Many expect the cloud boom to level out after the masks go away. However, the pandemic may have caused a permanent shift in thinking, and for new reasons.
In a study by Devo Technology, a cloud-native logging and security analytics company, as many as 81% of organizations revealed that COVID-19 had accelerated their cloud timelines. “Across these companies, there was a 200% jump in organizations planning to move more than 75% of their apps/workloads to the cloud, with 86% of companies placing cloud options in their decision process for new applications, and more than 40% choosing the cloud as their first option.”
The reasons are well known by now. Using the public clouds removes many of the pandemic risks of having your own data center, hardware, network, and software. Many companies not in the cloud experienced problems during quarantine. Without physical access to their equipment, they suffered outages that could not be easily fixed.
Leveraging public cloud providers removes you from these issues because everything is virtual. Moreover, the public cloud providers demonstrated reliability and scalability during the pandemic. Enterprises shifted much of their processing to the cloud to work around issues with on-premises systems caused by COVID-19 as well as the transition to remote work.
Although the reasons that enterprises rushed to cloud computing are well understood, the reasons cloud growth may continue well after the pandemic is over are not. The growth remains, but the reasons are changing. Here are some ideas why:
The permanent shift to remote work. Although some will return to a workplace, as many are doing now, many more will opt to stay remote. Enterprises have seen an increase in productivity and lowered infrastructure costs, and companies are now onboard with the idea of a remote workforce, which was not the case just two years ago. Other upsides include lower carbon emissions since commutes are no more, the ability for employees to move to locations with lower costs of living, and better options for a work/life balance.
Remote work is best served via public cloud computing, considering that clouds are purpose-built for remote access. Despite enterprise IT lore, public clouds provide better remote access security, can scale up and scale back elastically, and provide faster paths for growth and change. For all these reasons, the use of public clouds will continue to grow.
That where the innovation is. As I pointed out a few times, public clouds are getting the most R&D love not only from the cloud providers, but by most of the companies creating other software systems, such as security, governance, enterprise applications, databases, etc. Cloud is the platform that provides the best of the best of breed.
If you’re interested in leveraging technology that has the most funding and interest in the marketplace, the cloud is where it’s at. The more traditional on-premises systems are not getting the R&D love, and this results in lagging innovation, lagging quality, and higher licensing costs. Together, it’s a recipe for enterprises ditching these systems and moving to the cloud ASAP.

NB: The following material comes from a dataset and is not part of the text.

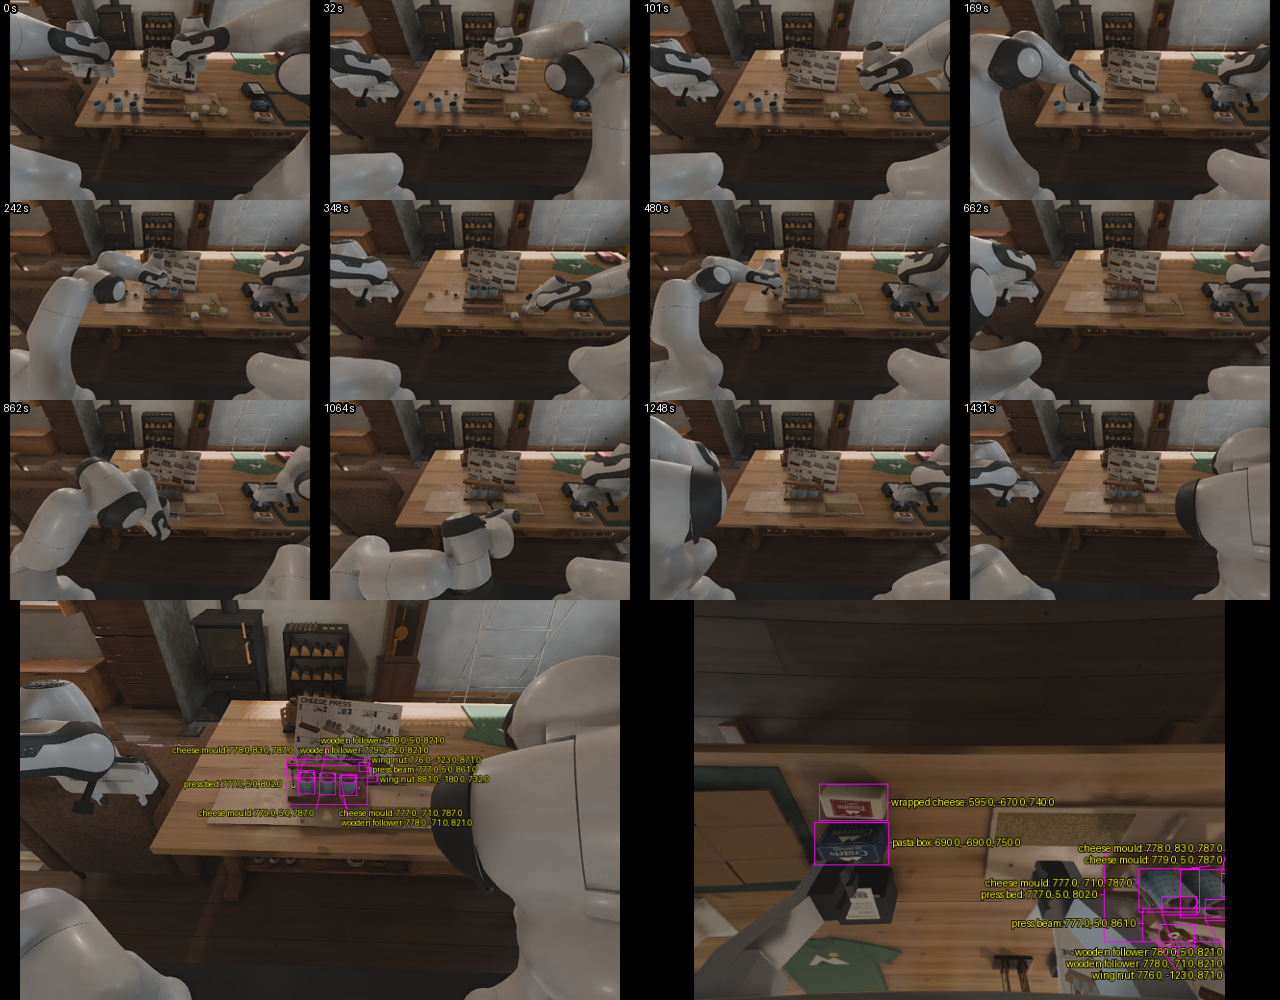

I don’t see growth accelerating beyond the patterns we’ve seen in the last year and a half, but it will continue its current trajectory. This also means that the market will normalize around growth, with more investment dollars flowing in, and thus more innovation and quicker consolidation in cloud-related offerings, such as security, governance, databases, ops, etc.
Good news? Sure. Overall, the silver linings of the pandemic pushed businesses in better directions more quickly. One of those better directions is the use of public clouds. It was an inevitable move that we’re making faster than we thought.